Bolsonaro contraria discurso liberal com ação protecionista

Por ARTHUR CAGLIARI

[Jair Bolsonaro] Lançando a CPI-fake news

Em linha contrária ao discurso de abertura comercial do ministro Paulo Guedes, o governo Jair Bolsonaro prorrogou sete medidas antidumping e aplicou três novas entre janeiro e julho deste ano, segundo dados do Ministério da Economia.

O dumping ocorre quando uma companhia exporta um produto por um preço abaixo daquele praticado no mercado de origem.

Embora a medida contra a prática seja um instrumento previsto pela OMC (Organização Mundial do Comércio), o dumping pode trazer aumento de poder de mercado e reduzir pressão competitiva na indústria do país importador.

As medidas de proteção do governo Bolsonaro, cuja duração é de cinco anos, atingem China, Alemanha, Coreia do Sul, Chile, Taiwan, Peru e Bahrein.

Entre os produtos que são alvo do dispositivo, estão plástico para embalagens, ventiladores, aço, pneus de automóveis e papel-cartão.

A medida mais antiga, entre as dez do atual governo, combate a importação de ventiladores chineses.

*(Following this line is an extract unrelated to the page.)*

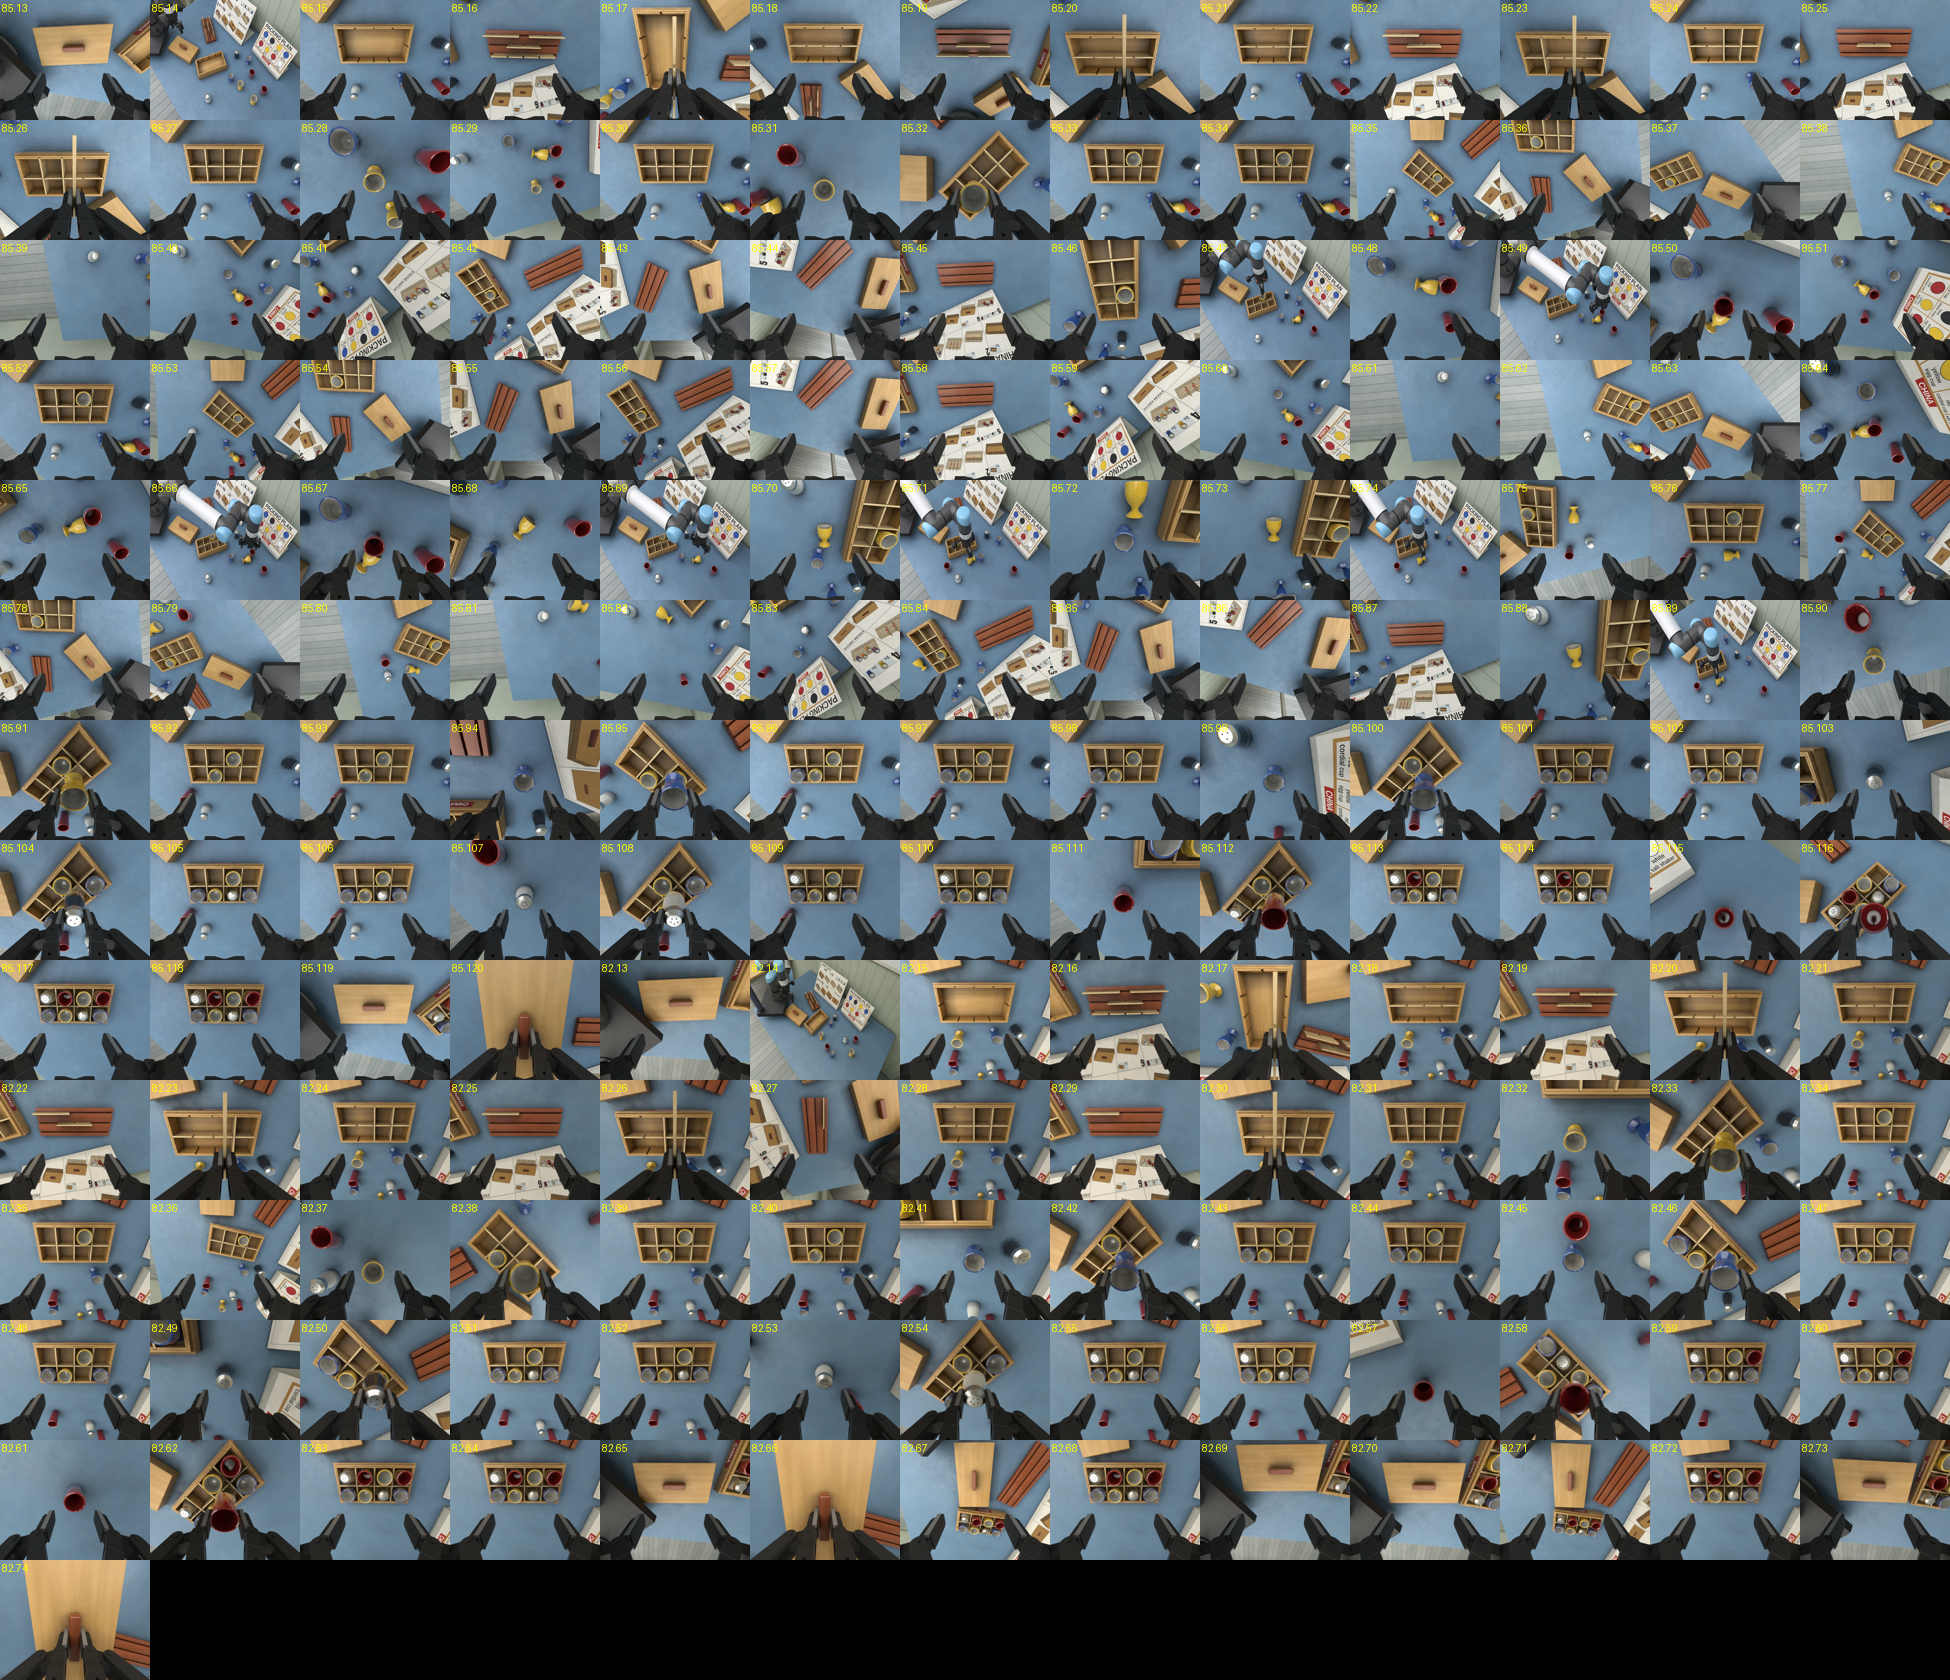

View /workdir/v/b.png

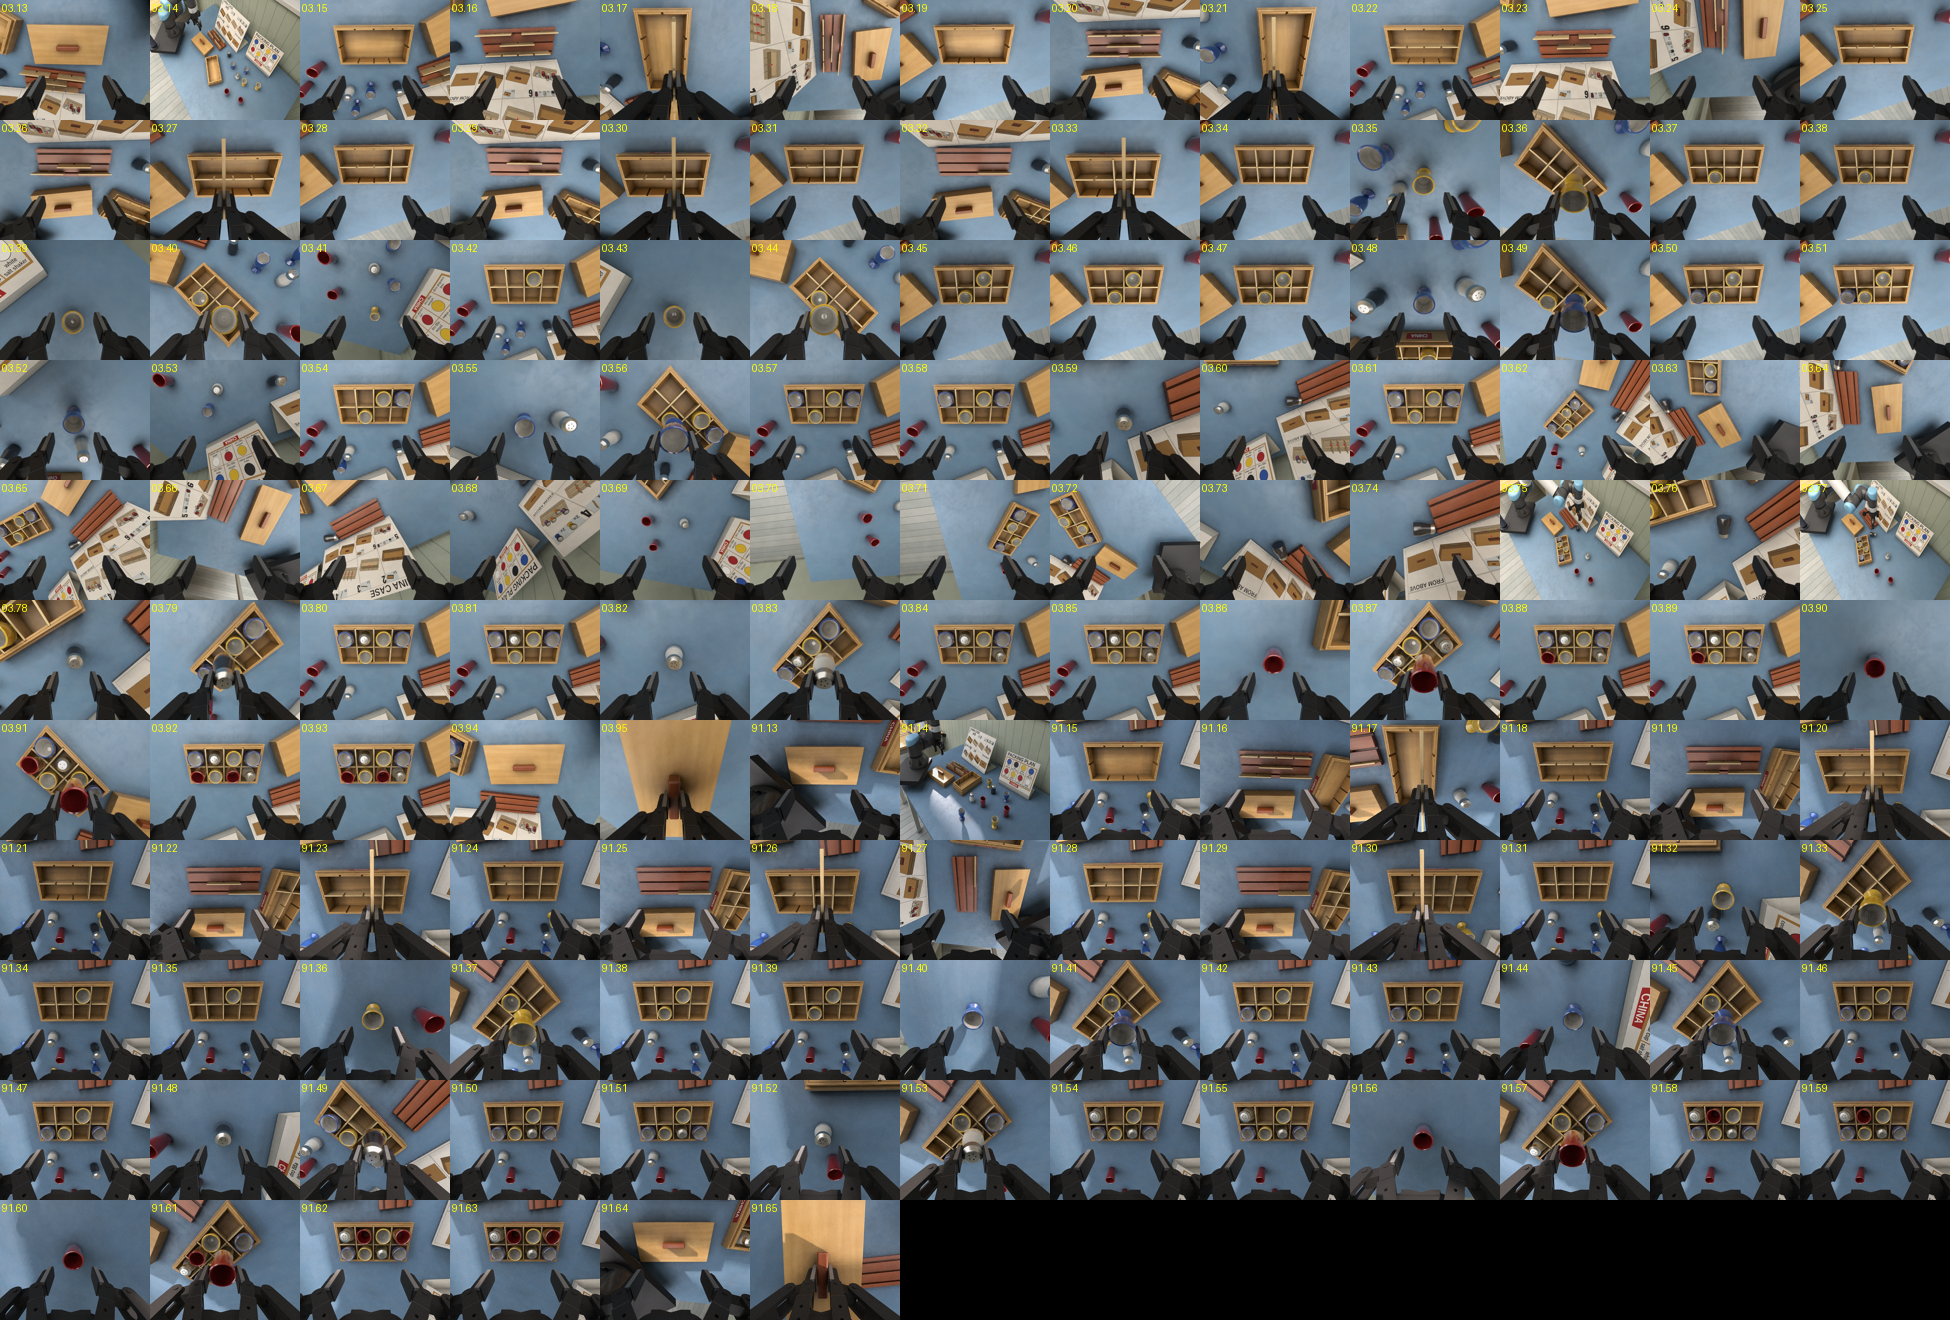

Os produtos foram taxados pela primeira vez em 1994.

Desde então, o dispositivo de proteção foi prorrogado. Em dezembro de 2017, uma circular informou que o direito antidumping aplicado aos produtos chineses seria encerrado em julho do ano passado.

A revisão do direito, no entanto, foi prorrogada e, em 28 de junho deste ano, a proteção foi estendida até 2024, quando completará 30 anos.

Na avaliação do professor de economia da FEA-USP (Faculdade de Economia, Administração e Contabilidade da Universidade de São Paulo) Fernando Botelho, o uso desse instrumento não pode ser prolongado porque prejudica o próprio país.

"Isso é um completo absurdo. Você está protegendo algum empresário e prejudicando milhares de pessoas."

"É um remédio que tem de ter uma eficácia muito rápida. Se você está sem competitividade no horizonte de 20 anos, é sinal de que não há vantagem competitiva no país."

Para Botelho, a prorrogação do dispositivo frustra as expectativas de que um governo liberal acabaria com o protecionismo brasileiro.

"Achei que seria um lado bom no governo Bolsonaro. Eu pensava: 'Pelo menos ele vai acabar com essa história dos empresários amigos'. Mas não, continua".

O Brasil atingiu seu ápice na aplicação de medidas antidumping no governo Dilma Rousseff (PT), quando, em 2013 e 2014, o país adotou o dispositivo 43 e 42 vezes, respectivamente.

No ano passado, a resolução foi usada 17 vezes.

O Ministério da Economia afirmou que as medidas de defesa comercial têm como único objetivo garantir condições justas de comércio entre as importações e produtos nacionais.

"Dada a delimitação de condições e requisitos específicos para a aplicação dessas medidas, seu uso tem como fundamento análises técnicas e objetivas e não devem ser interpretadas como instrumentos de fechamento ou de abertura comercial."

Para o chefe de Departamento de Economia da USP Ribeirão Preto, Sérgio Kannebley Junior, o que chama a atenção no uso das medidas pelo governo Bolsonaro é o motivo pelo qual elas são adotadas ou prorrogadas.

"A maior parte das justificativas está baseada no dano potencial à indústria brasileira. Então eles não suspendem a resolução pelo possível dano que a retirada dela poderia causar. Agora, é difícil você chegar a uma conclusão só pelo possível dano."

Kannebley Junior afirmou, porém, que esse recurso pode ter sido utilizado pelo governo como uma forma de se proteger em um período de economia fraca.

"O que eles podem estar pensando é que, em um momento de recessão, você pode ter mais chance de aplicação ou continuidade das medidas porque a economia está muito frágil."